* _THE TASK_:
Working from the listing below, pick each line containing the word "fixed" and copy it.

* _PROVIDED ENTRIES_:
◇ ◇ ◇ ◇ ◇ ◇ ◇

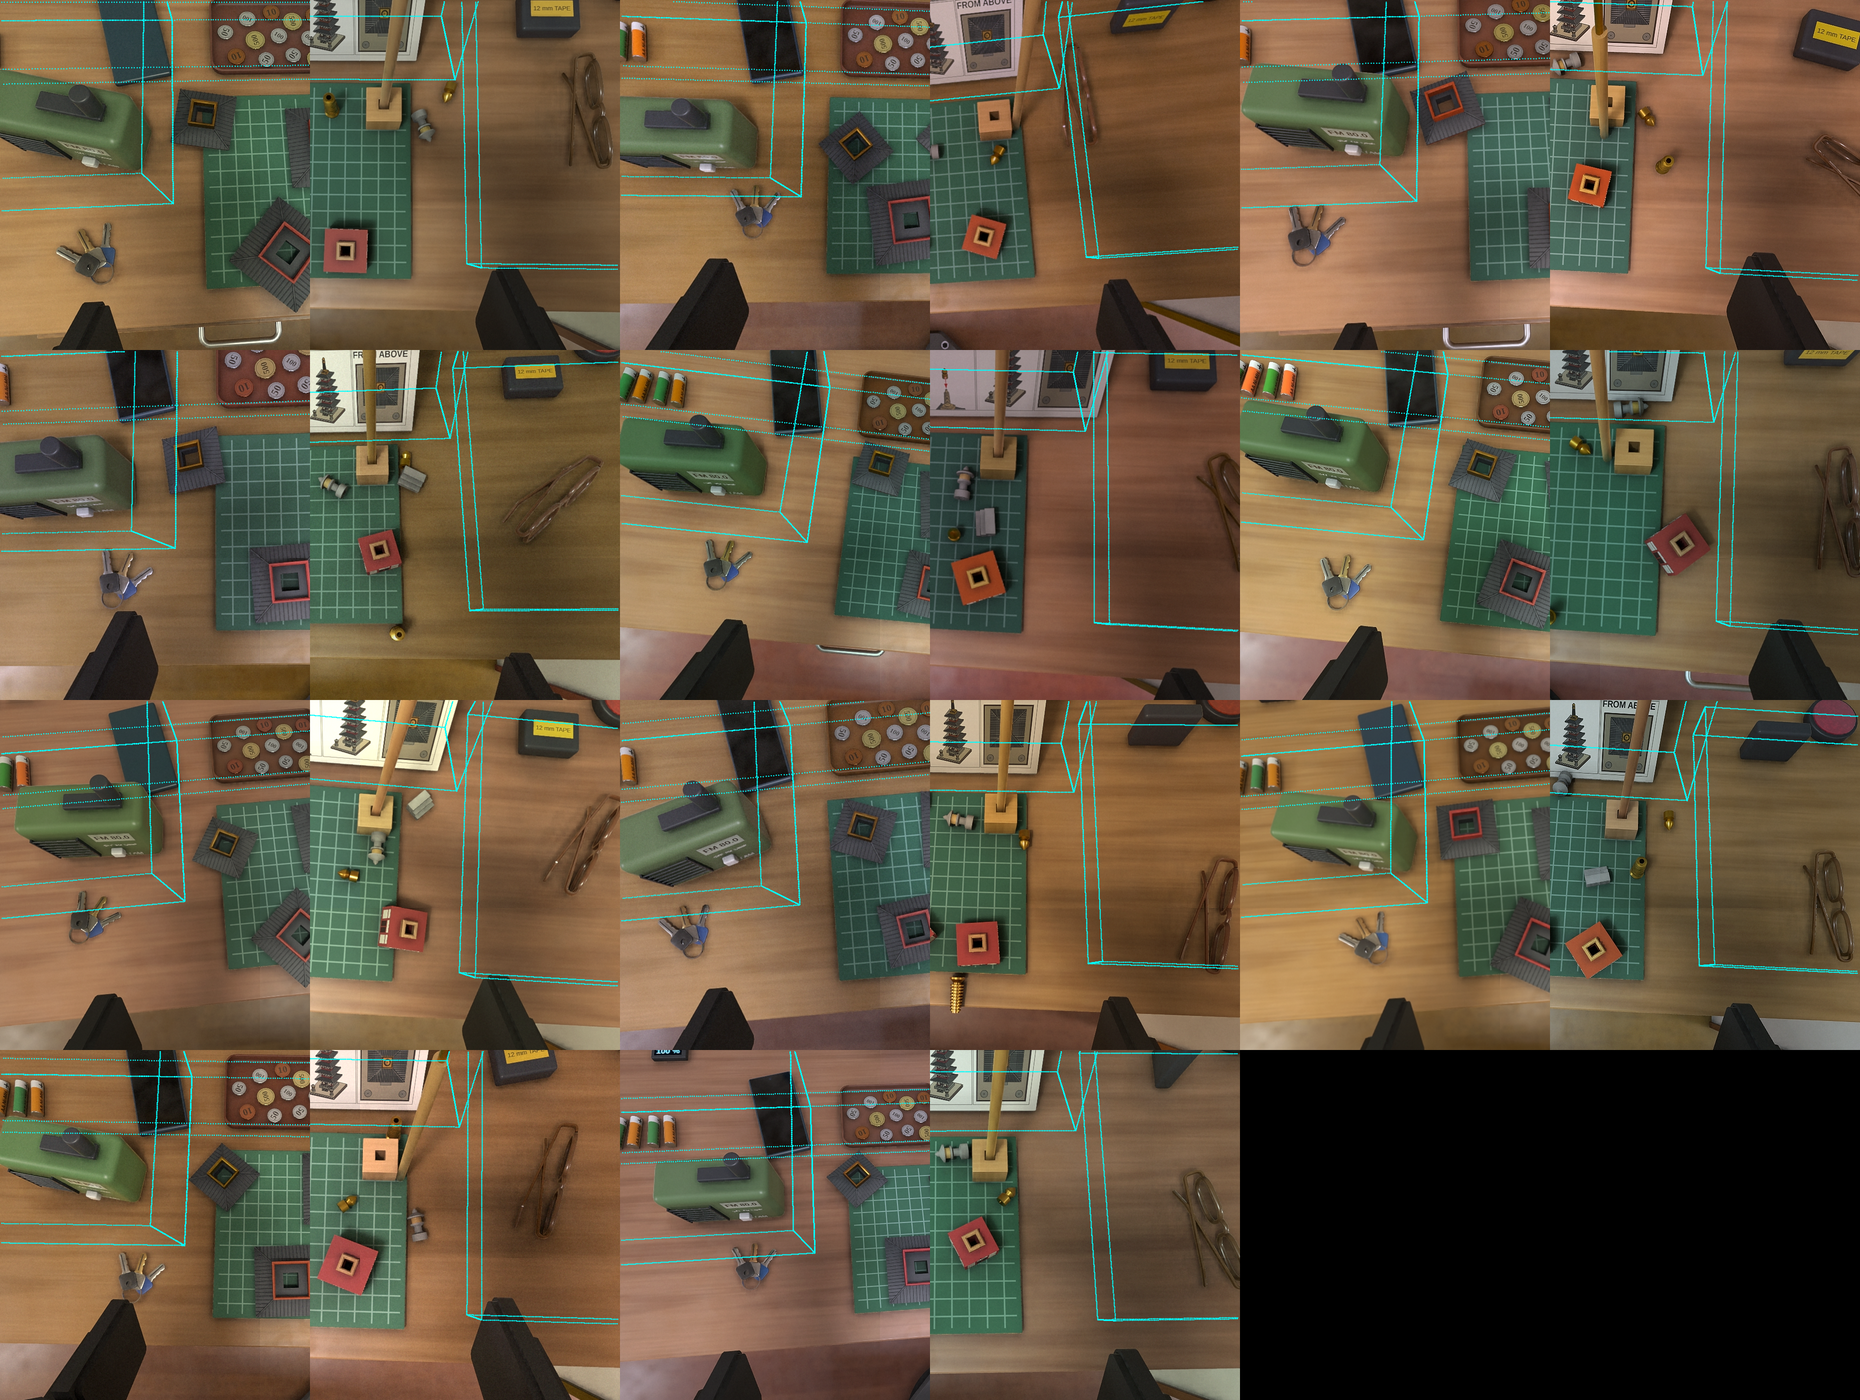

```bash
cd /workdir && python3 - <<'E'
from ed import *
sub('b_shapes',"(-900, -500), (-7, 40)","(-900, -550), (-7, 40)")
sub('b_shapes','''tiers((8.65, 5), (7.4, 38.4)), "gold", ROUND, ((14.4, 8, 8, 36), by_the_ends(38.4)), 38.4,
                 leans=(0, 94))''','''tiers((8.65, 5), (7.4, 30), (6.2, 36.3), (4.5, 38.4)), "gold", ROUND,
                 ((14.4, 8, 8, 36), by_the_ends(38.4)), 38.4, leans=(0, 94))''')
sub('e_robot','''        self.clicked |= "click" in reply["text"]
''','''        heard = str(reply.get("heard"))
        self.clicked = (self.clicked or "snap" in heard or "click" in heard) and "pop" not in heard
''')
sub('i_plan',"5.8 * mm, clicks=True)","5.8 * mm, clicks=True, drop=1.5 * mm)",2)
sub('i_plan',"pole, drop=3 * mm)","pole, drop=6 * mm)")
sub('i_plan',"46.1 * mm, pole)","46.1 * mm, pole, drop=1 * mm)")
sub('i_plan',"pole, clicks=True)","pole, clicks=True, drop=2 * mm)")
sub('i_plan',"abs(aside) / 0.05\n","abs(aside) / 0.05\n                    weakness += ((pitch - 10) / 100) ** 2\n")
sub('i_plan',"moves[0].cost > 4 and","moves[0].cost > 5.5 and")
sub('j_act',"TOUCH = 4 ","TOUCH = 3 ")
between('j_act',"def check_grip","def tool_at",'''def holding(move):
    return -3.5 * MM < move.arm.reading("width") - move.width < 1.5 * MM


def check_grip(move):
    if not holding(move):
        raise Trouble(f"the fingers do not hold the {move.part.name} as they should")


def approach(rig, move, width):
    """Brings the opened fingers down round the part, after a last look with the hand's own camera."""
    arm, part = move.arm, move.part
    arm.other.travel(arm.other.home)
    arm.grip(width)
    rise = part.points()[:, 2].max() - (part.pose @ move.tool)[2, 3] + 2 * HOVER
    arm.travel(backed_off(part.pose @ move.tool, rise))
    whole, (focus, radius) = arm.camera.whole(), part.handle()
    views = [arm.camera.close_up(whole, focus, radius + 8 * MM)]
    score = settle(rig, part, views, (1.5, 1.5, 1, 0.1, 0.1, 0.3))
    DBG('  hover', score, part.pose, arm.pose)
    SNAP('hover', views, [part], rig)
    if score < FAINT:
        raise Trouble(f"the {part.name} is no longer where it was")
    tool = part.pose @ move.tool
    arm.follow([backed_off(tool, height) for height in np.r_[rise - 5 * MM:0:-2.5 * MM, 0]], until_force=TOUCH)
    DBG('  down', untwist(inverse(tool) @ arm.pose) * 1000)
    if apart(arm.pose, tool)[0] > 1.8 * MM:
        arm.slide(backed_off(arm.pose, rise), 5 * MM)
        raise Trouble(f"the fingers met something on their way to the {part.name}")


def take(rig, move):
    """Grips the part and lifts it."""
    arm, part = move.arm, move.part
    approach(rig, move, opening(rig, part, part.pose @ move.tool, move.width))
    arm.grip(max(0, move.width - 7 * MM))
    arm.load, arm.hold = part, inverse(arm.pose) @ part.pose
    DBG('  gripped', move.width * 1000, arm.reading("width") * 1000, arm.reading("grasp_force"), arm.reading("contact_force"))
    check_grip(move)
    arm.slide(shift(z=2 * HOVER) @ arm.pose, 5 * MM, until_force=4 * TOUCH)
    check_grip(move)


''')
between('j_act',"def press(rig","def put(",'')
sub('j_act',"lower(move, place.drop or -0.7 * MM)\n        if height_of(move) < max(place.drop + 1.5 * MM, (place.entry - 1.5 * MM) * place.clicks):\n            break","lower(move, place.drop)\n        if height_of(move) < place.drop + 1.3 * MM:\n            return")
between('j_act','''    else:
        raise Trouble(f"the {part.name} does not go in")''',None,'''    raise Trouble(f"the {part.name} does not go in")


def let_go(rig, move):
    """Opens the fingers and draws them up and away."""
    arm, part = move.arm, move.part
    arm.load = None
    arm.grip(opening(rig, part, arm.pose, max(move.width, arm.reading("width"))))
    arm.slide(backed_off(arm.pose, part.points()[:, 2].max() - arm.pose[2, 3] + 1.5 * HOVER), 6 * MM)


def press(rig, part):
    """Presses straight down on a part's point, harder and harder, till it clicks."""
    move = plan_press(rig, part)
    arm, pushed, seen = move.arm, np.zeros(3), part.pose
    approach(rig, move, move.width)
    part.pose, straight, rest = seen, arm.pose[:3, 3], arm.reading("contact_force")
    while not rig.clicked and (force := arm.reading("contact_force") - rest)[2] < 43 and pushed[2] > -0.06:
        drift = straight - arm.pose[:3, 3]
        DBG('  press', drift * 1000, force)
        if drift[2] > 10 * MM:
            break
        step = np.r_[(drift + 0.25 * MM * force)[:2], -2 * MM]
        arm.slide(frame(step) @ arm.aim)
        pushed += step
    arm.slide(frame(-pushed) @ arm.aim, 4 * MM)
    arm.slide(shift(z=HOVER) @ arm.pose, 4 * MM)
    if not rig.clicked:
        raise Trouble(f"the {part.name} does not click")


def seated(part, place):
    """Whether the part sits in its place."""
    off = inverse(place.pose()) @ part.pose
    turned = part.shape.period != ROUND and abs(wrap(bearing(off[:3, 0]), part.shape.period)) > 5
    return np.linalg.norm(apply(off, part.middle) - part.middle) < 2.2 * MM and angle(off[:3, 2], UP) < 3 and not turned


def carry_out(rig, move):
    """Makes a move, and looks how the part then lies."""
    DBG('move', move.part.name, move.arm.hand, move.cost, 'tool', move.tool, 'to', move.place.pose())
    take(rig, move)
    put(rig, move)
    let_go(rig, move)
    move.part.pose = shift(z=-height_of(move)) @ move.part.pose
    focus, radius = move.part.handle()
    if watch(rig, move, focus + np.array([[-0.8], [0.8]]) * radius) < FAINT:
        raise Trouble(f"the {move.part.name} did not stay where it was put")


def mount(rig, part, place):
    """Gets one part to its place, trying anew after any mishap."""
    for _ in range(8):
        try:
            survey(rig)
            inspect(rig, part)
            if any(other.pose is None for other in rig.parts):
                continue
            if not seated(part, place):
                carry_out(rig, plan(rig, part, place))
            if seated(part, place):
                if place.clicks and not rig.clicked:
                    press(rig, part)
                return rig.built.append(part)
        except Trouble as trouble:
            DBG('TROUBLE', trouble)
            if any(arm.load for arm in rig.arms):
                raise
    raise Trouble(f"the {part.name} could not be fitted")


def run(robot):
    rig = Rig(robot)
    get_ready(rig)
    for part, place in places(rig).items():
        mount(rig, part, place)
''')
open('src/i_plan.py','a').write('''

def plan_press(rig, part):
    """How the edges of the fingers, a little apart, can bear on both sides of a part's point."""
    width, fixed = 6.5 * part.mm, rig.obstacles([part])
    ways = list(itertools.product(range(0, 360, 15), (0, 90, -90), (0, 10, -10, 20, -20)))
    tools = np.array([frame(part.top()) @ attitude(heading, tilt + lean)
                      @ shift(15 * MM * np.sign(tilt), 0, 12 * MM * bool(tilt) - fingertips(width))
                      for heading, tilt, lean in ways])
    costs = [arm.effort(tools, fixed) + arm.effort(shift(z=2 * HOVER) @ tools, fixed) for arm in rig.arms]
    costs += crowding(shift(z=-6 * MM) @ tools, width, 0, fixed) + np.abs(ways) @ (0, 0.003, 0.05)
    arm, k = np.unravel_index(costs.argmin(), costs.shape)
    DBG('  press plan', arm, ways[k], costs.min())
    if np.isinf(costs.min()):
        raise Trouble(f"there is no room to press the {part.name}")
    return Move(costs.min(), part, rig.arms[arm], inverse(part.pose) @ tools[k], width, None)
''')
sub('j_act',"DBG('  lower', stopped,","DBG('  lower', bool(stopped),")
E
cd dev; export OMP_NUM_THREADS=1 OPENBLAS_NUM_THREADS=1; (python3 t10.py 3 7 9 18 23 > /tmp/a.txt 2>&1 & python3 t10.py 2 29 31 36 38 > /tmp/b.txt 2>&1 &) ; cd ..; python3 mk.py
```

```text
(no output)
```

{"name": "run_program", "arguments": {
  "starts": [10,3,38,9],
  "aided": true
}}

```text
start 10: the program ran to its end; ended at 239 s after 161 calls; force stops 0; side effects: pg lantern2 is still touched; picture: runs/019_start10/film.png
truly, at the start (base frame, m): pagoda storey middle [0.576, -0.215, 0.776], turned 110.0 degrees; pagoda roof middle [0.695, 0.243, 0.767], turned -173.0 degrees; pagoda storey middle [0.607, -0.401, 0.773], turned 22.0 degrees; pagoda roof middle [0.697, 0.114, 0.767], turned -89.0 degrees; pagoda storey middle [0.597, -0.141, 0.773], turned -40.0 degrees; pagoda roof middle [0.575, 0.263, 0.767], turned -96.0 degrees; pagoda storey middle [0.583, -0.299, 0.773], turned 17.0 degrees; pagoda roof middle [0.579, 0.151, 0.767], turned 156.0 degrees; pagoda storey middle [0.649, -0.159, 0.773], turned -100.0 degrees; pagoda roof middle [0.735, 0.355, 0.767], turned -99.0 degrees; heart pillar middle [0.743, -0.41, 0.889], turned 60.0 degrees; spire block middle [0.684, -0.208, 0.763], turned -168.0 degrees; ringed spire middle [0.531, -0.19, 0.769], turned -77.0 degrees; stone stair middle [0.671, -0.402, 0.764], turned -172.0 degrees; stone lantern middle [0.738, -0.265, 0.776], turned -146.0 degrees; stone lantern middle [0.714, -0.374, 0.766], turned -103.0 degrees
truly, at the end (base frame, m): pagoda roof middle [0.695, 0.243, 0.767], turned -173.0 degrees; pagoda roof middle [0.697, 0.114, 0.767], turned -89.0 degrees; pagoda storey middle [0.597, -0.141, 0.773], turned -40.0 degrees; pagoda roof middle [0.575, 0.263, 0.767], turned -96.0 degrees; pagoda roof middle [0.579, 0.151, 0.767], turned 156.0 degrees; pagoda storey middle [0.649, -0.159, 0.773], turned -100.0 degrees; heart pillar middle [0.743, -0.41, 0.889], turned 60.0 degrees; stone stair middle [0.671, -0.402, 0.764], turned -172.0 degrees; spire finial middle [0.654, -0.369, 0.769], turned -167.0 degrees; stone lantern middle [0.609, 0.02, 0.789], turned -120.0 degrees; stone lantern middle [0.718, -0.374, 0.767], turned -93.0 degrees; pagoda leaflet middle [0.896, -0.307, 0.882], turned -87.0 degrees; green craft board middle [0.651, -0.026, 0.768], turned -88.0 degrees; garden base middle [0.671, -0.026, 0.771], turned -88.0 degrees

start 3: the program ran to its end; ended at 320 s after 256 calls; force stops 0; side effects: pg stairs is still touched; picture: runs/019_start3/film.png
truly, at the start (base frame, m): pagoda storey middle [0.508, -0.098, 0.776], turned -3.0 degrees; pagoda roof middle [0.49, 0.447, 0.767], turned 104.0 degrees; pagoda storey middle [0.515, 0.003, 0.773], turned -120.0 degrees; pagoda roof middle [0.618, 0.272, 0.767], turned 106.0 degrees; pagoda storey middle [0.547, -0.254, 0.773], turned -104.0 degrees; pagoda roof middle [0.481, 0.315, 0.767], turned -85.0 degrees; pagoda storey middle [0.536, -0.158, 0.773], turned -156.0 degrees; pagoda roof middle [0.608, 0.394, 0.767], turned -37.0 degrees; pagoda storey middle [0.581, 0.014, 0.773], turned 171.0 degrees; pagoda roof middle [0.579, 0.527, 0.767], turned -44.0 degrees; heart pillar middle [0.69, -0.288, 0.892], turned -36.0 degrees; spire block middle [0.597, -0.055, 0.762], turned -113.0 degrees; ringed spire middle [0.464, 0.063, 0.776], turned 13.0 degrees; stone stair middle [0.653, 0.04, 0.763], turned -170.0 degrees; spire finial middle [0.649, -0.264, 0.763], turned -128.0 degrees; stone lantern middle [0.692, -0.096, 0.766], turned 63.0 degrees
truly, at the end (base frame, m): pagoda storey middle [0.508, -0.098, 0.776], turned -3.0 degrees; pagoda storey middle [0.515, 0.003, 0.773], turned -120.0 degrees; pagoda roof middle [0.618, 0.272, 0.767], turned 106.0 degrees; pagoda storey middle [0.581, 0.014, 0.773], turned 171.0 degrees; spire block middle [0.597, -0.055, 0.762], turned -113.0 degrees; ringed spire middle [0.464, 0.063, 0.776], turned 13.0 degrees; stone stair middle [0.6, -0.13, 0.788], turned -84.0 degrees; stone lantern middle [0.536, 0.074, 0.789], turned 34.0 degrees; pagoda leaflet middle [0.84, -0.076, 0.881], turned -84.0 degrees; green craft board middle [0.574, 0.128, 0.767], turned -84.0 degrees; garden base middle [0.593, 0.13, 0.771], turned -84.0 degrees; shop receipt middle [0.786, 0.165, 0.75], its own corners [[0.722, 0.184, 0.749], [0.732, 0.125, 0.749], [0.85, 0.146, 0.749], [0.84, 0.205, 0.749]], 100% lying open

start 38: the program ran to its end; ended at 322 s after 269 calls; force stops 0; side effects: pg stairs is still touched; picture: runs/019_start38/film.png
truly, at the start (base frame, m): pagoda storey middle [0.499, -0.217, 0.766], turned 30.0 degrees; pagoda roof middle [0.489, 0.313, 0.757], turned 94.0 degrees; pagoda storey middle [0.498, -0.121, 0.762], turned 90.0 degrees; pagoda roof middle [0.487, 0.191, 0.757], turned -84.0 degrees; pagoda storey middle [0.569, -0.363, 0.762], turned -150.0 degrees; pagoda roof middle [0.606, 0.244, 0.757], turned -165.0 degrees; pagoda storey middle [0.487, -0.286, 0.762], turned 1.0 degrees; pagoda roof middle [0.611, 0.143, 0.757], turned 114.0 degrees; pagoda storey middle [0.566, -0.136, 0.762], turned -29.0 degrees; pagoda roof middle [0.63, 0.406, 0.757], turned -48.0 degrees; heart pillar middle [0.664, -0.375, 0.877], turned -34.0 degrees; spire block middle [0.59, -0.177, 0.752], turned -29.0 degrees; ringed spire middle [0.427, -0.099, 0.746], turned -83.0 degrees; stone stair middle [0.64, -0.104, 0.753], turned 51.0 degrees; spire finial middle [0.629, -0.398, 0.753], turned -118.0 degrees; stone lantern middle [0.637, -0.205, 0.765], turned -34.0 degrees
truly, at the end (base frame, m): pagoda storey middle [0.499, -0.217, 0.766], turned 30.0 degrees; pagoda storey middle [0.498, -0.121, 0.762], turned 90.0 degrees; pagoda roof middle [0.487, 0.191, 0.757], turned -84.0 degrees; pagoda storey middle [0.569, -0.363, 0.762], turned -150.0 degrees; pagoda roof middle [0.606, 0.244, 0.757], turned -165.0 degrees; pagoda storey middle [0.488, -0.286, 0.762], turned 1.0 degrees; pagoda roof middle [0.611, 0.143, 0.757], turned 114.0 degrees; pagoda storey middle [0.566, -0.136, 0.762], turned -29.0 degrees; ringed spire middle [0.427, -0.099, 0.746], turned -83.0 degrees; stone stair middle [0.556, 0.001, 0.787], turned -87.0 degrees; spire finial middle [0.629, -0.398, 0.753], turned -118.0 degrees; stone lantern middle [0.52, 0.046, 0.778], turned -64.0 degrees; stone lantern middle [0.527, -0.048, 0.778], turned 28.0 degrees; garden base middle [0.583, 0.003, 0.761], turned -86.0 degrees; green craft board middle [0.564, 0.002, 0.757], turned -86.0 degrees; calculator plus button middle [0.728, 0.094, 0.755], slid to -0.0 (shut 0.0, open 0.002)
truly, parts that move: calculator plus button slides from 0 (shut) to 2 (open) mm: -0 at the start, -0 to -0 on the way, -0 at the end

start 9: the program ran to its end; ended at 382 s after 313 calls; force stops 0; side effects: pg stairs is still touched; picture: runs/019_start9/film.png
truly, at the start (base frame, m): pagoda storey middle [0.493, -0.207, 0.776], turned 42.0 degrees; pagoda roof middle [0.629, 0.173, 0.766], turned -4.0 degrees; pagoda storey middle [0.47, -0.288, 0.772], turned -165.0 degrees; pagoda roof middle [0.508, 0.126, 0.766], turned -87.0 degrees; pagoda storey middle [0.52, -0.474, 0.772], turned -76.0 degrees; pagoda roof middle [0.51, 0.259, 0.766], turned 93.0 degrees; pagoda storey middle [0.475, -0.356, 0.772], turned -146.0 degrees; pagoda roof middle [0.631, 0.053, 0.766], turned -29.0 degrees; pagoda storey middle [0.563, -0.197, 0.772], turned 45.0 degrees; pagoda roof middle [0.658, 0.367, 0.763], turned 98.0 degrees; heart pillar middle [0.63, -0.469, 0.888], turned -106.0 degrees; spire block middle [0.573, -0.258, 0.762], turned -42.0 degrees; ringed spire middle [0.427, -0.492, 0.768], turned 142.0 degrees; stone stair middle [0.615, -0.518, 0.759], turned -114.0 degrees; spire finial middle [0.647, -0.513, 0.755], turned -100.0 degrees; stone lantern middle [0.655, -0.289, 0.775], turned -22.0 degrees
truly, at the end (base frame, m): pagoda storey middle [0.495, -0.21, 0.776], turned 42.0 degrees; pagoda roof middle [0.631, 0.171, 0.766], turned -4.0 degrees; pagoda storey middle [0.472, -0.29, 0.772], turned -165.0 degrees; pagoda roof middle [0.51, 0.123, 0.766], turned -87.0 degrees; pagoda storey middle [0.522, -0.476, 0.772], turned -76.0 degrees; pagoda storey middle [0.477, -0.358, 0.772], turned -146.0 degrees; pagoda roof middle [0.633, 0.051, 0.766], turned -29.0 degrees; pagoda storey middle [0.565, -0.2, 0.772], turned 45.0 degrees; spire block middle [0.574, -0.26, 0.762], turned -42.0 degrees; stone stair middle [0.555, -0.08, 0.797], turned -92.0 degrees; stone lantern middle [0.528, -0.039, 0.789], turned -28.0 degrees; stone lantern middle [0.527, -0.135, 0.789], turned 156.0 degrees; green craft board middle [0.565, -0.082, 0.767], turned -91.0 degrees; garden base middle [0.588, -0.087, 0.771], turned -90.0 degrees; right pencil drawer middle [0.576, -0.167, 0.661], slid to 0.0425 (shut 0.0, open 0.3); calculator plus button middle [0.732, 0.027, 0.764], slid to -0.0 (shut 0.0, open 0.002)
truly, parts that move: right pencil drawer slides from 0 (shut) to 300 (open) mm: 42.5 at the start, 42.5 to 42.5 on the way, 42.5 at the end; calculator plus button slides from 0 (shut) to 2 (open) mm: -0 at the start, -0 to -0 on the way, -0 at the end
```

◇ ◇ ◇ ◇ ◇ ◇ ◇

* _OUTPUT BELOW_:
    width, fixed = 6.5 * part.mm, rig.obstacles([part])
    costs = [arm.effort(tools, fixed) + arm.effort(shift(z=2 * HOVER) @ tools, fixed) for arm in rig.arms]
    costs += crowding(shift(z=-6 * MM) @ tools, width, 0, fixed) + np.abs(ways) @ (0, 0.003, 0.05)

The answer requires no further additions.